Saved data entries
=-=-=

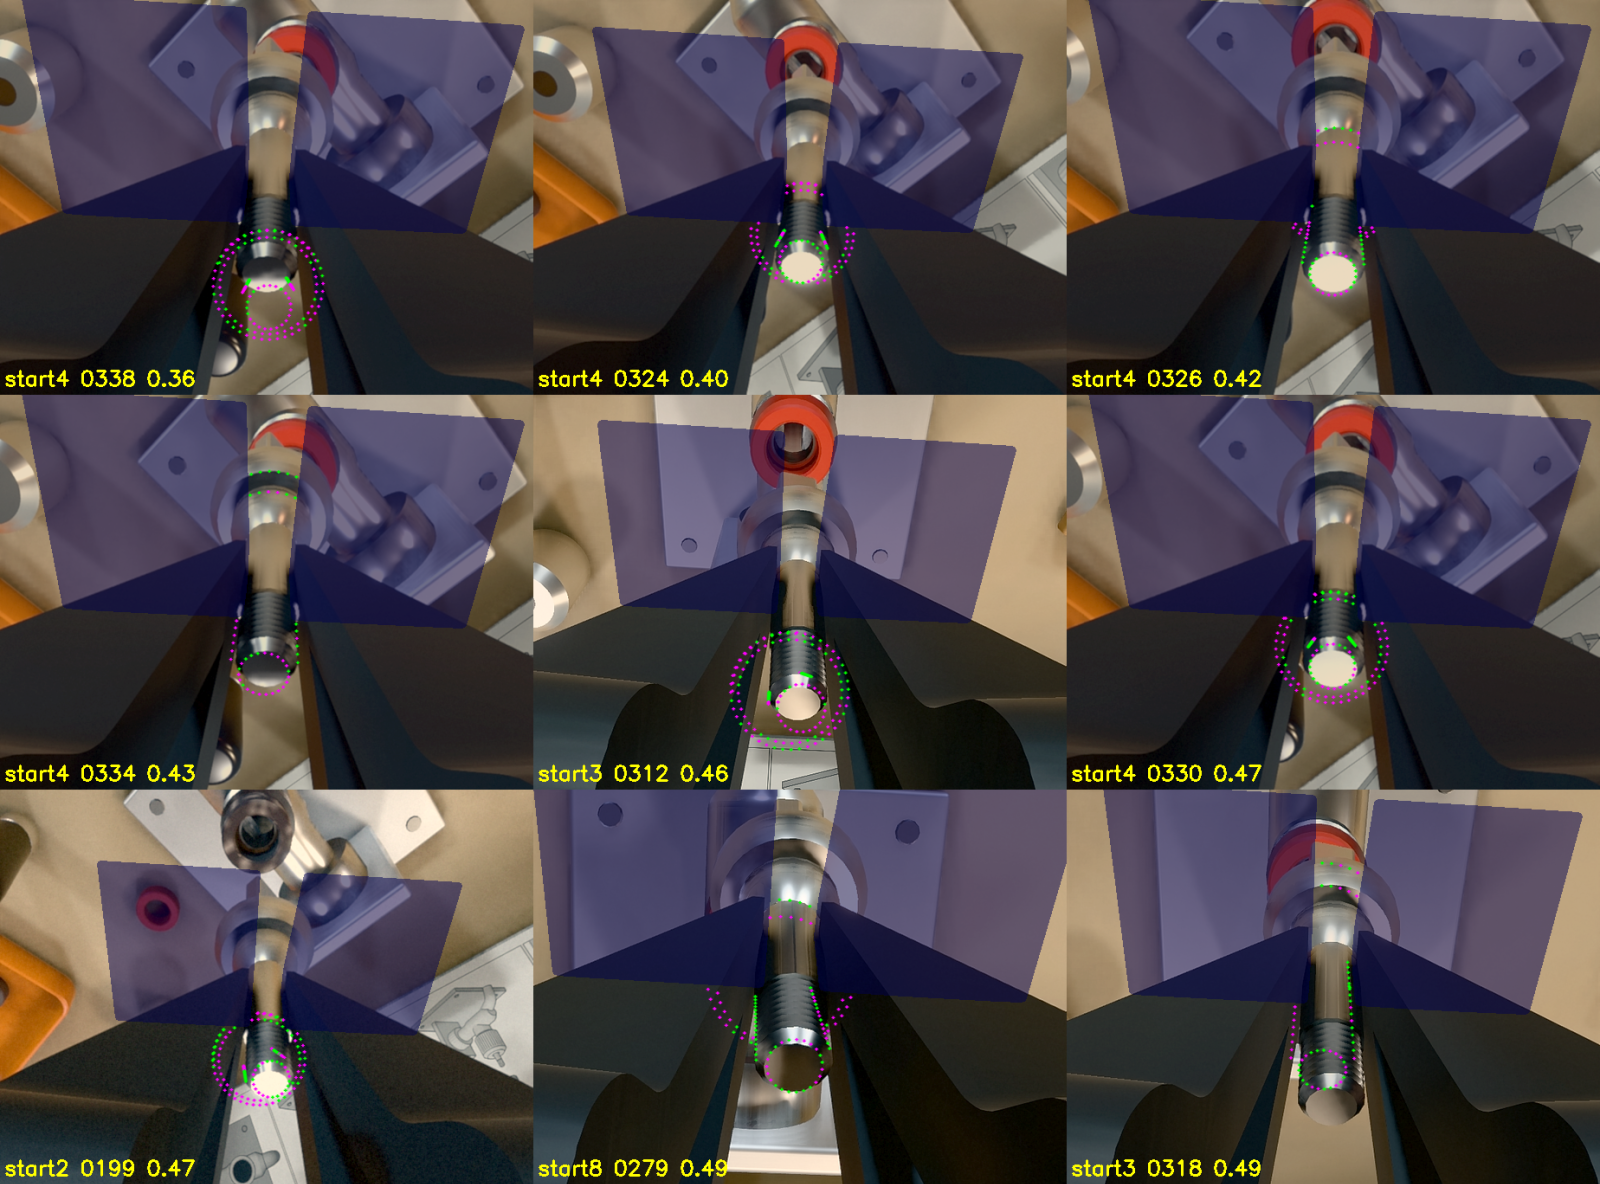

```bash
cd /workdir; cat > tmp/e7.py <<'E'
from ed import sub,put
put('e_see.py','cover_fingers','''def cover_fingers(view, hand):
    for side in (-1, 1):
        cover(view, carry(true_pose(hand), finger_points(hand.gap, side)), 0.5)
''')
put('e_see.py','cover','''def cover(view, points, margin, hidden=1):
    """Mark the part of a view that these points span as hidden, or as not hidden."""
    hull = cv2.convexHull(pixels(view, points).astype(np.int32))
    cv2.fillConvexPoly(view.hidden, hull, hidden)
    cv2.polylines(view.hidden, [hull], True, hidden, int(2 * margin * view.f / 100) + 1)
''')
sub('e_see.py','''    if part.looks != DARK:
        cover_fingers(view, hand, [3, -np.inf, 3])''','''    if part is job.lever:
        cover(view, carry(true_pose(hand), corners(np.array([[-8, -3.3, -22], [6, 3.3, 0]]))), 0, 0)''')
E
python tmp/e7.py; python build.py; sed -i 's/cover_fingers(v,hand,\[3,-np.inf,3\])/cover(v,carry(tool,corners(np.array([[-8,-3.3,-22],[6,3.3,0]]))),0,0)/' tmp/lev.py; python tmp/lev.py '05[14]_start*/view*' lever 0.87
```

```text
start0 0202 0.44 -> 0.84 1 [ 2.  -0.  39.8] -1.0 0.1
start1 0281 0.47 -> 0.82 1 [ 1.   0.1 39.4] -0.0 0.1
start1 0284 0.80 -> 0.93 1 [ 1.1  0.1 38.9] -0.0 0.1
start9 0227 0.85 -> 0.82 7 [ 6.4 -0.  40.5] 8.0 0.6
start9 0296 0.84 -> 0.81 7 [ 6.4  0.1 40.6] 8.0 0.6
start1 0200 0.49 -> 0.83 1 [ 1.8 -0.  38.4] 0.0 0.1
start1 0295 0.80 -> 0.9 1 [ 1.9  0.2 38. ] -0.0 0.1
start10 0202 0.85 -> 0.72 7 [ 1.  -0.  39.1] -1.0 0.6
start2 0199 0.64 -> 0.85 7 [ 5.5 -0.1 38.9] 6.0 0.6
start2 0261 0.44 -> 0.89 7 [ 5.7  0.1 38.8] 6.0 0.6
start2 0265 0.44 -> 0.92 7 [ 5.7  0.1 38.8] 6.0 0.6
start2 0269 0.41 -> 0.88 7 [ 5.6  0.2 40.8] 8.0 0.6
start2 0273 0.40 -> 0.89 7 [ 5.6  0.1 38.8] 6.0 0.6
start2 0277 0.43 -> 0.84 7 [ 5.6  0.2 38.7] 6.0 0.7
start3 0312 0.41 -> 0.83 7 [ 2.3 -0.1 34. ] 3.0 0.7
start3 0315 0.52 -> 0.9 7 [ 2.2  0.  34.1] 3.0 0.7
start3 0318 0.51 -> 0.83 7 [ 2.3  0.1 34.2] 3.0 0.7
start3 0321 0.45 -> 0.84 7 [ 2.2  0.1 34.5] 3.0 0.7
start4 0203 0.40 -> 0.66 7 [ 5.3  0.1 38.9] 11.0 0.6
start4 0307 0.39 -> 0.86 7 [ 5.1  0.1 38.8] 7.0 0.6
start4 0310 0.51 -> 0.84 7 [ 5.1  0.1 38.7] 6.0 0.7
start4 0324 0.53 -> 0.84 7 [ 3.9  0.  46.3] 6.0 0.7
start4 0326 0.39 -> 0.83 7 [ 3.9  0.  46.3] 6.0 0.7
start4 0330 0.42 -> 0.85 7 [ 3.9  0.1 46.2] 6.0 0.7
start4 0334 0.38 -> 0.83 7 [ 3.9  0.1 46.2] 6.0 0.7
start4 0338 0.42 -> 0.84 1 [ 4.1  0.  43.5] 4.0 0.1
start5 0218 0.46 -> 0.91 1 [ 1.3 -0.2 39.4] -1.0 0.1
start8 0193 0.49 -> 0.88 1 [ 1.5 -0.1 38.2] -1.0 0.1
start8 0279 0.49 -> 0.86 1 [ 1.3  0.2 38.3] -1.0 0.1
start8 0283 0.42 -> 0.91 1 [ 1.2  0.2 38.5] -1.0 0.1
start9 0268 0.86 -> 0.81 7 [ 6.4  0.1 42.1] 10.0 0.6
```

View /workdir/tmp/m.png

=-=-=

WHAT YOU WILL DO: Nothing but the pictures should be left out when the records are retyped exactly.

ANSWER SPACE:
```bash
cd /workdir; cat > tmp/e7.py <<'E'
from ed import sub,put
put('e_see.py','cover_fingers','''def cover_fingers(view, hand):
    for side in (-1, 1):
        cover(view, carry(true_pose(hand), finger_points(hand.gap, side)), 0.5)
''')
put('e_see.py','cover','''def cover(view, points, margin, hidden=1):
    """Mark the part of a view that these points span as hidden, or as not hidden."""
    hull = cv2.convexHull(pixels(view, points).astype(np.int32))
    cv2.fillConvexPoly(view.hidden, hull, hidden)
    cv2.polylines(view.hidden, [hull], True, hidden, int(2 * margin * view.f / 100) + 1)
''')
sub('e_see.py','''    if part.looks != DARK:
        cover_fingers(view, hand, [3, -np.inf, 3])''','''    if part is job.lever:
        cover(view, carry(true_pose(hand), corners(np.array([[-8, -3.3, -22], [6, 3.3, 0]]))), 0, 0)''')
E
python tmp/e7.py; python build.py; sed -i 's/cover_fingers(v,hand,\[3,-np.inf,3\])/cover(v,carry(tool,corners(np.array([[-8,-3.3,-22],[6,3.3,0]]))),0,0)/' tmp/lev.py; python tmp/lev.py '05[14]_start*/view*' lever 0.87
```

```text
start0 0202 0.44 -> 0.84 1 [ 2.  -0.  39.8] -1.0 0.1
start1 0281 0.47 -> 0.82 1 [ 1.   0.1 39.4] -0.0 0.1
start1 0284 0.80 -> 0.93 1 [ 1.1  0.1 38.9] -0.0 0.1
start9 0227 0.85 -> 0.82 7 [ 6.4 -0.  40.5] 8.0 0.6
start9 0296 0.84 -> 0.81 7 [ 6.4  0.1 40.6] 8.0 0.6
start1 0200 0.49 -> 0.83 1 [ 1.8 -0.  38.4] 0.0 0.1
start1 0295 0.80 -> 0.9 1 [ 1.9  0.2 38. ] -0.0 0.1
start10 0202 0.85 -> 0.72 7 [ 1.  -0.  39.1] -1.0 0.6
start2 0199 0.64 -> 0.85 7 [ 5.5 -0.1 38.9] 6.0 0.6
start2 0261 0.44 -> 0.89 7 [ 5.7  0.1 38.8] 6.0 0.6
start2 0265 0.44 -> 0.92 7 [ 5.7  0.1 38.8] 6.0 0.6
start2 0269 0.41 -> 0.88 7 [ 5.6  0.2 40.8] 8.0 0.6
start2 0273 0.40 -> 0.89 7 [ 5.6  0.1 38.8] 6.0 0.6
start2 0277 0.43 -> 0.84 7 [ 5.6  0.2 38.7] 6.0 0.7
start3 0312 0.41 -> 0.83 7 [ 2.3 -0.1 34. ] 3.0 0.7
start3 0315 0.52 -> 0.9 7 [ 2.2  0.  34.1] 3.0 0.7
start3 0318 0.51 -> 0.83 7 [ 2.3  0.1 34.2] 3.0 0.7
start3 0321 0.45 -> 0.84 7 [ 2.2  0.1 34.5] 3.0 0.7
start4 0203 0.40 -> 0.66 7 [ 5.3  0.1 38.9] 11.0 0.6
start4 0307 0.39 -> 0.86 7 [ 5.1  0.1 38.8] 7.0 0.6
start4 0310 0.51 -> 0.84 7 [ 5.1  0.1 38.7] 6.0 0.7
start4 0324 0.53 -> 0.84 7 [ 3.9  0.  46.3] 6.0 0.7
start4 0326 0.39 -> 0.83 7 [ 3.9  0.  46.3] 6.0 0.7
start4 0330 0.42 -> 0.85 7 [ 3.9  0.1 46.2] 6.0 0.7
start4 0334 0.38 -> 0.83 7 [ 3.9  0.1 46.2] 6.0 0.7
start4 0338 0.42 -> 0.84 1 [ 4.1  0.  43.5] 4.0 0.1
start5 0218 0.46 -> 0.91 1 [ 1.3 -0.2 39.4] -1.0 0.1
start8 0193 0.49 -> 0.88 1 [ 1.5 -0.1 38.2] -1.0 0.1
start8 0279 0.49 -> 0.86 1 [ 1.3  0.2 38.3] -1.0 0.1
start8 0283 0.42 -> 0.91 1 [ 1.2  0.2 38.5] -1.0 0.1
start9 0268 0.86 -> 0.81 7 [ 6.4  0.1 42.1] 10.0 0.6
```

View /workdir/tmp/m.png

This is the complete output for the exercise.